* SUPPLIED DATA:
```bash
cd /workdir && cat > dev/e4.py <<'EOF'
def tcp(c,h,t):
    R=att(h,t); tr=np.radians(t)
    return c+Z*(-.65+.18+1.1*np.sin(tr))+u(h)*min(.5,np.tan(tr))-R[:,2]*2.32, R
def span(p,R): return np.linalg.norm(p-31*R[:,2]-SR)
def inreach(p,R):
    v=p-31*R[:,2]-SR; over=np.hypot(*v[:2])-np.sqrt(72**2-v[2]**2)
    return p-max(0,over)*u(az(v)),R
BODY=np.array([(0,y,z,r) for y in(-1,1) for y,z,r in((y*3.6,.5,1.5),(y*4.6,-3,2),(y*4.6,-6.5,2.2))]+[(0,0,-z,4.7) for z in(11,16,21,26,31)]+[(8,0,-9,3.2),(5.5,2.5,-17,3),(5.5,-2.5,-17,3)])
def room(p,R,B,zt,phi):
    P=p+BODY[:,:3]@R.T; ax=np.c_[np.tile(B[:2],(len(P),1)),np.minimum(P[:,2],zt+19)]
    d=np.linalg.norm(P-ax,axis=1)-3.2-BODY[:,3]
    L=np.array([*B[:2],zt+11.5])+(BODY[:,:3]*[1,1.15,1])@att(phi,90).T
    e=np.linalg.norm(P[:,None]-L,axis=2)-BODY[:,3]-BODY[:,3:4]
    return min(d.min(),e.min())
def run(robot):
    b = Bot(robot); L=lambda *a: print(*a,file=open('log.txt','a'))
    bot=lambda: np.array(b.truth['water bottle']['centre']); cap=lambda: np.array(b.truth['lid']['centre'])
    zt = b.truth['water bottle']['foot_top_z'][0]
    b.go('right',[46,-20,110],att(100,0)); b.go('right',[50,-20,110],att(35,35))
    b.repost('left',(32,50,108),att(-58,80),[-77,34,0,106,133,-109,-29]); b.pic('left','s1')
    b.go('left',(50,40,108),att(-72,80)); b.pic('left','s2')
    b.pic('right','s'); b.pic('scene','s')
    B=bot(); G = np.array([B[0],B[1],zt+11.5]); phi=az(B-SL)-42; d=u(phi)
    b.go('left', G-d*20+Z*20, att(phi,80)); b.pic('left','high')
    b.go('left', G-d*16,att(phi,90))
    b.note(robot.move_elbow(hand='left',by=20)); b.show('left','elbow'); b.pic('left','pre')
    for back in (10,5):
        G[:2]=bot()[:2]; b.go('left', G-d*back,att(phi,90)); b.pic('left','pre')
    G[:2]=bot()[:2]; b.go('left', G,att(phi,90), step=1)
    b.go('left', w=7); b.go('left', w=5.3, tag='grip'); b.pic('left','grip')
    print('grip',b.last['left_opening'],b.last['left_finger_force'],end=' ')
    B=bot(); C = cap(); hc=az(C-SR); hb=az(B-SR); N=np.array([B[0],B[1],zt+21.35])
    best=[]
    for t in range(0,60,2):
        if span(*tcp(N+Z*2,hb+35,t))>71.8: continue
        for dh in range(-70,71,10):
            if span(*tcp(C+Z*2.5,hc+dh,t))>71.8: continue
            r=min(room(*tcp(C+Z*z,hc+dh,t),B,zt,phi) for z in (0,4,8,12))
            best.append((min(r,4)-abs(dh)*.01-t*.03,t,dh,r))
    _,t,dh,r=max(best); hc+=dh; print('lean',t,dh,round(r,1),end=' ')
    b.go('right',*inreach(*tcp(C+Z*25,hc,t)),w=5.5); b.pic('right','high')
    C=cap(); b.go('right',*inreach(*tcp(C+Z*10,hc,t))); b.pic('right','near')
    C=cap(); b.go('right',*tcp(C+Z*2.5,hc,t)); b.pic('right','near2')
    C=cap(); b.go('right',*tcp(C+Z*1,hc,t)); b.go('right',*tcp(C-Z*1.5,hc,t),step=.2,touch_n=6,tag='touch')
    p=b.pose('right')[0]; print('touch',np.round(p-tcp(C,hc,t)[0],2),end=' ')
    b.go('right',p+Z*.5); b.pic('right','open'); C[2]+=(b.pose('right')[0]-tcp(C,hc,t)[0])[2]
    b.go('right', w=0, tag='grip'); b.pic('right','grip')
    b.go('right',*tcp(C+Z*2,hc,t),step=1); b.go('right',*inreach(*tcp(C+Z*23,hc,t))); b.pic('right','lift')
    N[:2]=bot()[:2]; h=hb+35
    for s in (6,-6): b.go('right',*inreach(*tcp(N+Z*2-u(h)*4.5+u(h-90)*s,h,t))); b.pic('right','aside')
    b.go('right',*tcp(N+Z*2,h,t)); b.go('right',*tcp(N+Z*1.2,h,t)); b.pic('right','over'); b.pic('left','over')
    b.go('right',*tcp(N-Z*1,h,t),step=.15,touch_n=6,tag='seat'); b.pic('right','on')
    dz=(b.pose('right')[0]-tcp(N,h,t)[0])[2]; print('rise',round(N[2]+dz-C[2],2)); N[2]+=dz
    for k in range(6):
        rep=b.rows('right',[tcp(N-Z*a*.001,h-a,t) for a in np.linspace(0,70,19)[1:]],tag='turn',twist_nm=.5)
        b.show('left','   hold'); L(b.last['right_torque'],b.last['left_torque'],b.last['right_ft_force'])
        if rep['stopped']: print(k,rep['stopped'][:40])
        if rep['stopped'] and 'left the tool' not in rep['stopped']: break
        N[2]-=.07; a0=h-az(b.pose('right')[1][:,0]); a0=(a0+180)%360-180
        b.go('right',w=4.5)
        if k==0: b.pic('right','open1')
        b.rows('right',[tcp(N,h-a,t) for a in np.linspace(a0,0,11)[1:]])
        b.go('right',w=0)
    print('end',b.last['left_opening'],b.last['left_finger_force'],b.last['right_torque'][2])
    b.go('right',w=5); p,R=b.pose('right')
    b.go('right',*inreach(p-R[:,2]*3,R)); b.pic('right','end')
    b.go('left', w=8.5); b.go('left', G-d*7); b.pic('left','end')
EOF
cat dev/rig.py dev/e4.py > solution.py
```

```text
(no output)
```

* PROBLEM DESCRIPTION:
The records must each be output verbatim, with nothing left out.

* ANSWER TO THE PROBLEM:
```bash
cd /workdir && cat > dev/e4.py <<'EOF'
def tcp(c,h,t):
    R=att(h,t); tr=np.radians(t)
    return c+Z*(-.65+.18+1.1*np.sin(tr))+u(h)*min(.5,np.tan(tr))-R[:,2]*2.32, R
def span(p,R): return np.linalg.norm(p-31*R[:,2]-SR)
def inreach(p,R):
    v=p-31*R[:,2]-SR; over=np.hypot(*v[:2])-np.sqrt(72**2-v[2]**2)
    return p-max(0,over)*u(az(v)),R
BODY=np.array([(0,y,z,r) for y in(-1,1) for y,z,r in((y*3.6,.5,1.5),(y*4.6,-3,2),(y*4.6,-6.5,2.2))]+[(0,0,-z,4.7) for z in(11,16,21,26,31)]+[(8,0,-9,3.2),(5.5,2.5,-17,3),(5.5,-2.5,-17,3)])
def room(p,R,B,zt,phi):
    P=p+BODY[:,:3]@R.T; ax=np.c_[np.tile(B[:2],(len(P),1)),np.minimum(P[:,2],zt+19)]
    d=np.linalg.norm(P-ax,axis=1)-3.2-BODY[:,3]
    L=np.array([*B[:2],zt+11.5])+(BODY[:,:3]*[1,1.15,1])@att(phi,90).T
    e=np.linalg.norm(P[:,None]-L,axis=2)-BODY[:,3]-BODY[:,3:4]
    return min(d.min(),e.min())
def run(robot):
    b = Bot(robot); L=lambda *a: print(*a,file=open('log.txt','a'))
    bot=lambda: np.array(b.truth['water bottle']['centre']); cap=lambda: np.array(b.truth['lid']['centre'])
    zt = b.truth['water bottle']['foot_top_z'][0]
    b.go('right',[46,-20,110],att(100,0)); b.go('right',[50,-20,110],att(35,35))
    b.repost('left',(32,50,108),att(-58,80),[-77,34,0,106,133,-109,-29]); b.pic('left','s1')
    b.go('left',(50,40,108),att(-72,80)); b.pic('left','s2')
    b.pic('right','s'); b.pic('scene','s')
    B=bot(); G = np.array([B[0],B[1],zt+11.5]); phi=az(B-SL)-42; d=u(phi)
    b.go('left', G-d*20+Z*20, att(phi,80)); b.pic('left','high')
    b.go('left', G-d*16,att(phi,90))
    b.note(robot.move_elbow(hand='left',by=20)); b.show('left','elbow'); b.pic('left','pre')
    for back in (10,5):
        G[:2]=bot()[:2]; b.go('left', G-d*back,att(phi,90)); b.pic('left','pre')
    G[:2]=bot()[:2]; b.go('left', G,att(phi,90), step=1)
    b.go('left', w=7); b.go('left', w=5.3, tag='grip'); b.pic('left','grip')
    print('grip',b.last['left_opening'],b.last['left_finger_force'],end=' ')
    B=bot(); C = cap(); hc=az(C-SR); hb=az(B-SR); N=np.array([B[0],B[1],zt+21.35])
    best=[]
    for t in range(0,60,2):
        if span(*tcp(N+Z*2,hb+35,t))>71.8: continue
        for dh in range(-70,71,10):
            if span(*tcp(C+Z*2.5,hc+dh,t))>71.8: continue
            r=min(room(*tcp(C+Z*z,hc+dh,t),B,zt,phi) for z in (0,4,8,12))
            best.append((min(r,4)-abs(dh)*.01-t*.03,t,dh,r))
    _,t,dh,r=max(best); hc+=dh; print('lean',t,dh,round(r,1),end=' ')
    b.go('right',*inreach(*tcp(C+Z*25,hc,t)),w=5.5); b.pic('right','high')
    C=cap(); b.go('right',*inreach(*tcp(C+Z*10,hc,t))); b.pic('right','near')
    C=cap(); b.go('right',*tcp(C+Z*2.5,hc,t)); b.pic('right','near2')
    C=cap(); b.go('right',*tcp(C+Z*1,hc,t)); b.go('right',*tcp(C-Z*1.5,hc,t),step=.2,touch_n=6,tag='touch')
    p=b.pose('right')[0]; print('touch',np.round(p-tcp(C,hc,t)[0],2),end=' ')
    b.go('right',p+Z*.5); b.pic('right','open'); C[2]+=(b.pose('right')[0]-tcp(C,hc,t)[0])[2]
    b.go('right', w=0, tag='grip'); b.pic('right','grip')
    b.go('right',*tcp(C+Z*2,hc,t),step=1); b.go('right',*inreach(*tcp(C+Z*23,hc,t))); b.pic('right','lift')
    N[:2]=bot()[:2]; h=hb+35
    for s in (6,-6): b.go('right',*inreach(*tcp(N+Z*2-u(h)*4.5+u(h-90)*s,h,t))); b.pic('right','aside')
    b.go('right',*tcp(N+Z*2,h,t)); b.go('right',*tcp(N+Z*1.2,h,t)); b.pic('right','over'); b.pic('left','over')
    b.go('right',*tcp(N-Z*1,h,t),step=.15,touch_n=6,tag='seat'); b.pic('right','on')
    dz=(b.pose('right')[0]-tcp(N,h,t)[0])[2]; print('rise',round(N[2]+dz-C[2],2)); N[2]+=dz
    for k in range(6):
        rep=b.rows('right',[tcp(N-Z*a*.001,h-a,t) for a in np.linspace(0,70,19)[1:]],tag='turn',twist_nm=.5)
        b.show('left','   hold'); L(b.last['right_torque'],b.last['left_torque'],b.last['right_ft_force'])
        if rep['stopped']: print(k,rep['stopped'][:40])
        if rep['stopped'] and 'left the tool' not in rep['stopped']: break
        N[2]-=.07; a0=h-az(b.pose('right')[1][:,0]); a0=(a0+180)%360-180
        b.go('right',w=4.5)
        if k==0: b.pic('right','open1')
        b.rows('right',[tcp(N,h-a,t) for a in np.linspace(a0,0,11)[1:]])
        b.go('right',w=0)
    print('end',b.last['left_opening'],b.last['left_finger_force'],b.last['right_torque'][2])
    b.go('right',w=5); p,R=b.pose('right')
    b.go('right',*inreach(p-R[:,2]*3,R)); b.pic('right','end')
    b.go('left', w=8.5); b.go('left', G-d*7); b.pic('left','end')
EOF
cat dev/rig.py dev/e4.py > solution.py
```

```text
(no output)
```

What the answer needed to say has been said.